Mr. Carroll was nearly always gay at breakfast; on this morning he was delightful. But he did not tease Catherine, as he often tried to do. Instead, he joked with the boys, with great detriment to their table manners, and reduced Jackie in particular to a condition that shocked even Carter.

As for Catherine, she seemed to Stacey shyer than usual, more withdrawn. This was natural, he thought. After that splendid outburst in defence of him she must of course retreat hurriedly into herself. Which was rather obtuse of Stacey, since he should surely have known by now that for Catherine giving was not logically followed by taking back, but by further giving. At any rate, despite her silence, he felt a closeness to her, a deep intimacy with her. There was a touch of melancholy at his heart, too; for he felt more than he cared to admit. He did not venture to speak much to Catherine—only a few matter-of-fact words. Ah, well, last evening’s scene had temporarily stripped off too many discreet veils, left emotions too naked; by to-night everything would have become normal again. Yet Stacey did not precisely envisage this certainty with satisfaction.

He motored into town with his father and Catherine, but left them at the door of the Carroll Building and went on to his own office.

He worked that morning with less complete absorption than usual, and at half past twelve went to the lunch-room, hoping to find Edwards.

Edwards was not there, but before Stacey had finished eating he came in, looking radiant. “It’s all right, Carroll,” he said gaily, limping over with a sandwich and coffee. “Your father saw things our way. There’s something pretty fine about him. You can’t help liking him. And then Mrs. Blair, well, she’s just a wonder—the real thing!”

Stacey was rather calmer. “What did father say he’d do?” he asked.

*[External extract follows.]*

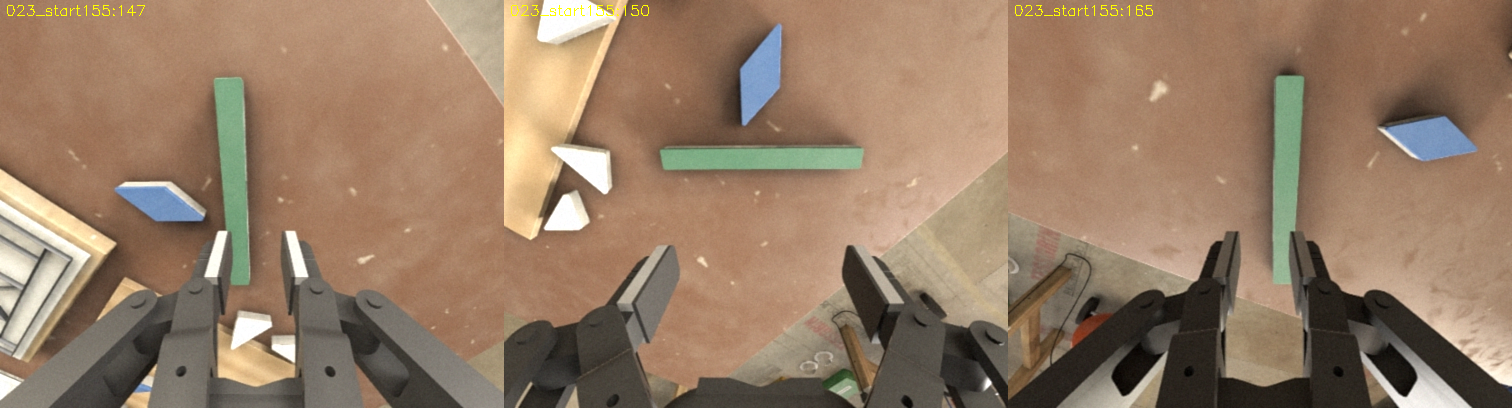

“Oh, he was non-committal, of course! Said he didn’t know whether he could do anything, but he’d try. Remarked that Colin Jeffries was a fair man, one of the fairest he knew, also a great citizen! And I was a lamb, Carroll, swallowed that without even a gulp! So it’s pretty clear he’s gone to take the thing up with Jeffries—or will go.”

Stacey considered his friend curiously. Extraordinary, this thinking in classes! Edwards did not think of capitalists as men; he thought of them as parts of a whole, which was capital. It was only capital he thought about really, as something with an existence of its own. So he took it for granted that if you swung over one capitalist to your side you could swing the whole, just as when you pulled back the lever of an engine you set the entire machine in motion. Neat, very,—but not true. Stacey himself, though he had suggested the scheme, was far from confident that his father could bring Colin Jeffries around, because Stacey saw the problem as a personal problem.

“Well,” he said soberly, “I hope father can pull it off. Come on up to the office.”

They sat in Stacey’s room and smoked silently.